Od alkoholu naprawdę ślepniesz
...i wcale nie chodzi o metanol. Mądrości ukryte w wyrażeniach opisujących samopoczucie po spożyciu zbyt dużej ilości alkoholu mają naukowe potwierdzenie. "Pomroczność" jest naprawdę "jasna", a na nawet najstabilniejszym chodniku może mocno "wiać". Alkohol sprawia, że nie tylko chodzimy, ale również widzimy "zygzakiem".

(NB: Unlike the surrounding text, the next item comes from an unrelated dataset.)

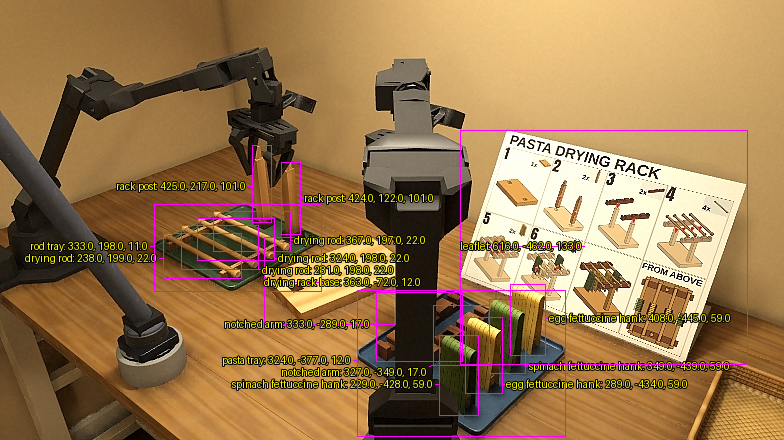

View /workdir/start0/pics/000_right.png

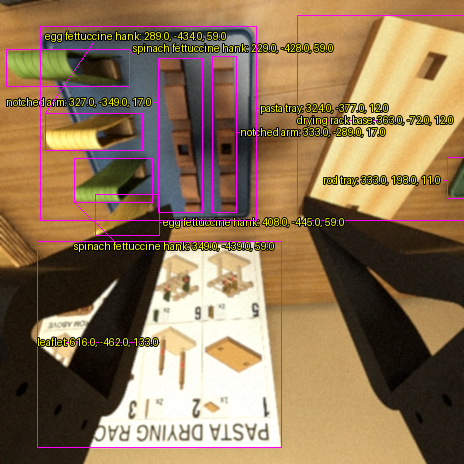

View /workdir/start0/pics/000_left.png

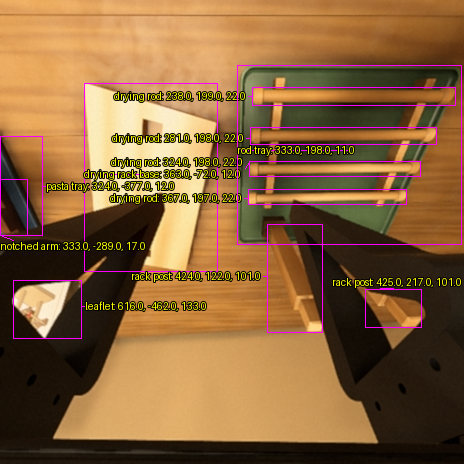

Jeśli dodać do tego prędkość (bo mimo tragicznych statystyk i apeli policji, wciąż znajdują się tacy, którzy siadają za kółko "pod wpływem"), śmiało można stwierdzić, że pod wpływem alkoholu ślepniemy! Na czym polega alkoholowa ślepota?
Clue sprawy to zaburzenie widzenia peryferyjnego - umiejętności, dzięki której normalnie jesteśmy w stanie zauważyć coś tzw. "kątem oka". Spoglądając na wprost, na trzeźwo dostrzegamy jednocześnie obiekty znajdujące się po bokach obserwowanego przez nas celu, nawet jeśli poruszamy się ze znaczną prędkością (np. podczas jazdy samochodem). Pod wpływem alkoholu zdolność ta niemal zupełnie zanika, a pole widzenia pijanej osoby można porównać do konia, któremu założono klapki, by nie rozglądał się na boki. Taki rodzaj widzenia jest nazywany tzw. widzeniem tunelowym.
Pierwsze zaburzenia widzenia widzenia peryferyjnego pojawiają się już przy stosunkowo niewielkim stężeniu alkoholu w organizmie - wystarczy około pół promila w wydychanym powietrzu, by siedzący za kółkiem, mając skierowany wzrok na środek jezdni, nie dostrzegał pieszych i pojazdów znajdujących się na poboczu lub pasie obok. Już powyżej 0,24 promila ryzyko wypadku wzrasta ponad czterokrotnie. Potem jest jeszcze gorzej.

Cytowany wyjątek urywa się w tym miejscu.